Pour ce faire, certains des experts recommandent une approche en quatre étapes:

  • Cartographier son système d’information hospitalier (SIH). Cette cartographie permet de visualiser et d’identifier l’ensemble des composantes du système, leurs interactions et leurs interdépendances, les points critiques à protéger. La cartographie permet aussi de définir les priorités en matière de sécurité, en identifiant les actifs de l’établissement les plus importants, les risques les plus élevés et les mesures de protection les plus adaptées.
  • Analyser les risques en déterminant les activités critiques de l’organisation, les systèmes nécessaires à ces activités, en identifiant les principaux risques et les menaces possibles et chercher à établir la probabilité d’occurrence de ces menaces en quantifiant leurs potentiels impacts sur l’établissement concerné.
  • Protéger les données et les SI critiques de l’organisation.
  • Déclarer toute défaillance du système auprès du CERT Santé, l’autorité compétente en la matière qui, selon la gravité de l’intrusion, fera intervenir l’ANSSI pour accélérer la remise en état de fonctionnement de l’institution victime de l’attaque en question.

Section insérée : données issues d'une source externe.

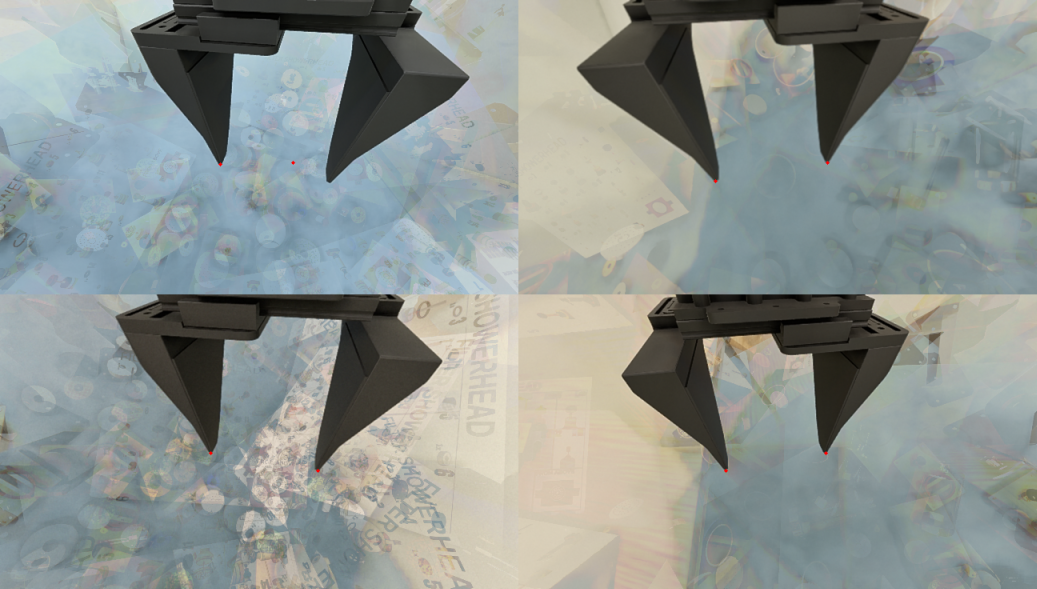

Le plan de reprise d’activité minimale est un autre élément-clé de la stratégie de gestion des risques cyber dans les établissements de santé. En cas d’attaque informatique majeure, ce plan permet de garantir la continuité des soins en définissant les processus à suivre pour rétablir les systèmes et les services critiques le plus rapidement possible. Ce plan doit identifier les activités et les éléments les plus critiques au bon fonctionnement de l’institution. Il doit également définir les procédures d’urgence concernant l’identification, l’isolement et la résolution des incidents ainsi que la stratégie de sauvegarde et de restauration des données captées. Le plan de reprise d’activité minimale doit être régulièrement testé pour en garantir l’efficacité en cas de crise.

Il est recommandé de mettre en place une stratégie de backups réguliers et une stratégie de white listing pour identifier les applications, les programmes, les dispositifs autorisés et bloquer tous les autres. Et tâcher de bloquer les mails comportant des pièces jointes potentiellement dangereuses (fichiers .exe, .doc, .zip, .rar notamment).

Toutefois, ces protocoles et ces stratégies de mitigation des risques ne sauraient être efficaces qu’à la condition qu’elles soient comprises et correctement appliquées par les équipes concernées. Une approche préventive, éducative est donc indispensable à la seule vision technique de résolution des attaques.